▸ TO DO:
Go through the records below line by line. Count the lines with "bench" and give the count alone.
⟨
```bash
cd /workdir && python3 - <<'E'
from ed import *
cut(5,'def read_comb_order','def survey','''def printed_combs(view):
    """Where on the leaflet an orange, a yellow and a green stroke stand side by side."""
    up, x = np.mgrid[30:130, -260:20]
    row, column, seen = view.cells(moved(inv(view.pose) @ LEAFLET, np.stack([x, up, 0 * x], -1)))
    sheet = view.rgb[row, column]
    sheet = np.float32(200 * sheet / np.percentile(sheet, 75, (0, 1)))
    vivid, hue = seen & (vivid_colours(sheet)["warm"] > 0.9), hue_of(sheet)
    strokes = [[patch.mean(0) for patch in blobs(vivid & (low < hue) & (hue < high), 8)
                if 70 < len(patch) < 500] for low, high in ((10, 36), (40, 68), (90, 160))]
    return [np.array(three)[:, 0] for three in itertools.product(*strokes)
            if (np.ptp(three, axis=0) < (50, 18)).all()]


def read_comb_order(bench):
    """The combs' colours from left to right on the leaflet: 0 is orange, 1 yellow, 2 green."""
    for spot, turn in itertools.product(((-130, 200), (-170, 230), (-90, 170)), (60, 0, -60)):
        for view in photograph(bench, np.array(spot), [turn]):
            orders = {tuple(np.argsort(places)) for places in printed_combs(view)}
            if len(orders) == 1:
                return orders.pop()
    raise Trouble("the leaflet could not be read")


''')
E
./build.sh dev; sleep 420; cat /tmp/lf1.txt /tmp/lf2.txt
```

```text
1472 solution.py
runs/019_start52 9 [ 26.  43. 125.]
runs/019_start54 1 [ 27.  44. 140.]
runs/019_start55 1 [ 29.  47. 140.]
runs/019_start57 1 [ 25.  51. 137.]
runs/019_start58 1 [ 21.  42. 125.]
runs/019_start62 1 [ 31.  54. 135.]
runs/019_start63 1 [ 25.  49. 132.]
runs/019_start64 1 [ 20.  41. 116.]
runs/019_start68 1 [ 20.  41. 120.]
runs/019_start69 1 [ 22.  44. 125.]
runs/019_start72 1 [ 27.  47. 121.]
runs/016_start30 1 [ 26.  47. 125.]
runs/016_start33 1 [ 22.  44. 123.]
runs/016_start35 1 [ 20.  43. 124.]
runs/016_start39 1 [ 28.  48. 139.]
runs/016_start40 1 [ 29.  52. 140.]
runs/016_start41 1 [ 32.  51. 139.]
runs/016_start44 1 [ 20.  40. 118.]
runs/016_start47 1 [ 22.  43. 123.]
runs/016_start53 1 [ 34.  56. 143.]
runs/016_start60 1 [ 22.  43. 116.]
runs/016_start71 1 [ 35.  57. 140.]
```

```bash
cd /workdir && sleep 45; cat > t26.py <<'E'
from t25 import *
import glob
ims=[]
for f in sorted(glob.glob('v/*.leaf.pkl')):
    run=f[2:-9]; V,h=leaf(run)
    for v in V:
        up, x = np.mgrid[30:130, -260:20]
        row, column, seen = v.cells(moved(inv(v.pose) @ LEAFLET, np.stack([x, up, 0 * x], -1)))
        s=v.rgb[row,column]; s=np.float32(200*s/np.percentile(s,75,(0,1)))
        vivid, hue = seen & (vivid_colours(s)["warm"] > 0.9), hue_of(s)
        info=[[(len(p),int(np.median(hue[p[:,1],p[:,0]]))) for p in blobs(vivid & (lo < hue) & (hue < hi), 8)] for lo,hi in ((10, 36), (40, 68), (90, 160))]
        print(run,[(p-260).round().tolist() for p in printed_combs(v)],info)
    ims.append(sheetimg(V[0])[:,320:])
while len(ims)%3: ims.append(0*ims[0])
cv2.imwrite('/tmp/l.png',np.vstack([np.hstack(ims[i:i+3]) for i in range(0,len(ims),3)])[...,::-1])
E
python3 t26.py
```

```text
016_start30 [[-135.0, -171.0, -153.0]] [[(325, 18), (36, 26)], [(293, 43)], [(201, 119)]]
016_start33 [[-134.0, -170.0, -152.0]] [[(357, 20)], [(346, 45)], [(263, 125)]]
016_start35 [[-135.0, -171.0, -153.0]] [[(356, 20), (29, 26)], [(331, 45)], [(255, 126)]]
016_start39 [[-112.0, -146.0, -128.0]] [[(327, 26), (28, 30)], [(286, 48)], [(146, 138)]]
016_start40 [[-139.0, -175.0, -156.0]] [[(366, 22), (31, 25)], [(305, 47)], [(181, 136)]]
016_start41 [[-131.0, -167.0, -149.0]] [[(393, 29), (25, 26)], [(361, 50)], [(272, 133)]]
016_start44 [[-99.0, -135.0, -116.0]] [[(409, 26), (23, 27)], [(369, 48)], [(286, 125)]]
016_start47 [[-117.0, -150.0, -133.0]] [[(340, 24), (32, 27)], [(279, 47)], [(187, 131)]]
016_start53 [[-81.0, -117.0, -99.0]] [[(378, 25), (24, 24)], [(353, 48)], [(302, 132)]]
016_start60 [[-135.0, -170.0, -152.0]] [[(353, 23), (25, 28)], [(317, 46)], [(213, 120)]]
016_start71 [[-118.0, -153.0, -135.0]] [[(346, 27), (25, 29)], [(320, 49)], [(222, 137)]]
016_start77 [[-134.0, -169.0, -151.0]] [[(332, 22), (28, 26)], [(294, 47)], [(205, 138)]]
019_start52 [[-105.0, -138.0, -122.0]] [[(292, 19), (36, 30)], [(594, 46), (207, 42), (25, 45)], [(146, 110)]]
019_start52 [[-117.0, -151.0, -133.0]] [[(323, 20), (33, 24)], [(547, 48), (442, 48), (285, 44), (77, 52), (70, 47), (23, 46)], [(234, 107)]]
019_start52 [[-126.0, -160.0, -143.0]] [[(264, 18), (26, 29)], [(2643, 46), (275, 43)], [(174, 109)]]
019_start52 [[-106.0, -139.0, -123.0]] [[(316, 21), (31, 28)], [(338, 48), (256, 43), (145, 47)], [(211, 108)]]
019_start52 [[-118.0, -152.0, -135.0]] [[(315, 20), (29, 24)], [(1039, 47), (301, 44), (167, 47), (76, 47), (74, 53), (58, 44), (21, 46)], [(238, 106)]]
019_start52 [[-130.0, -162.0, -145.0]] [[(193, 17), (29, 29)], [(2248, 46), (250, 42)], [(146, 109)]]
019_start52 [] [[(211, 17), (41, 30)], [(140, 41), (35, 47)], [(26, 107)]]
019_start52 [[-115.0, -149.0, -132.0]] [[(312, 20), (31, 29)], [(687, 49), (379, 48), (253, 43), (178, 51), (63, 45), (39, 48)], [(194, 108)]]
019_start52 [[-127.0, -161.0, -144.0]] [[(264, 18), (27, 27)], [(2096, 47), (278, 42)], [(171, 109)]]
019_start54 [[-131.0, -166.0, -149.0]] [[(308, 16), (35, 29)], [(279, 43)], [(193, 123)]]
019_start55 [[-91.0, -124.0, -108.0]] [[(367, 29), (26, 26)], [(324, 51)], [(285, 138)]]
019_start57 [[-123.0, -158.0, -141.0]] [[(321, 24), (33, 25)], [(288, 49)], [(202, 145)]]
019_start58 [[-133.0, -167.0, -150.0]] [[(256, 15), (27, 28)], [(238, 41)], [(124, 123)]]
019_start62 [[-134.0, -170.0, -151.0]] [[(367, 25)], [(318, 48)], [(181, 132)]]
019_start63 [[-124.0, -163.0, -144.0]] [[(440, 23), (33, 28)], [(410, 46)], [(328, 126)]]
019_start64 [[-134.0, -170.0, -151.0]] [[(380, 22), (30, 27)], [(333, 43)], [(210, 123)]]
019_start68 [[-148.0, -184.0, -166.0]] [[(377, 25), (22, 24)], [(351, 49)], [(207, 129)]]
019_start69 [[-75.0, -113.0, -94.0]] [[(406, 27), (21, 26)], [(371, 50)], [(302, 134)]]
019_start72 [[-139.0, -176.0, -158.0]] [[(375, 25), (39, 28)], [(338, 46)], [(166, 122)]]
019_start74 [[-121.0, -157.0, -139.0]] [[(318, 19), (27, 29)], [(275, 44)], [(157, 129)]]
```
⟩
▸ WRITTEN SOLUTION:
2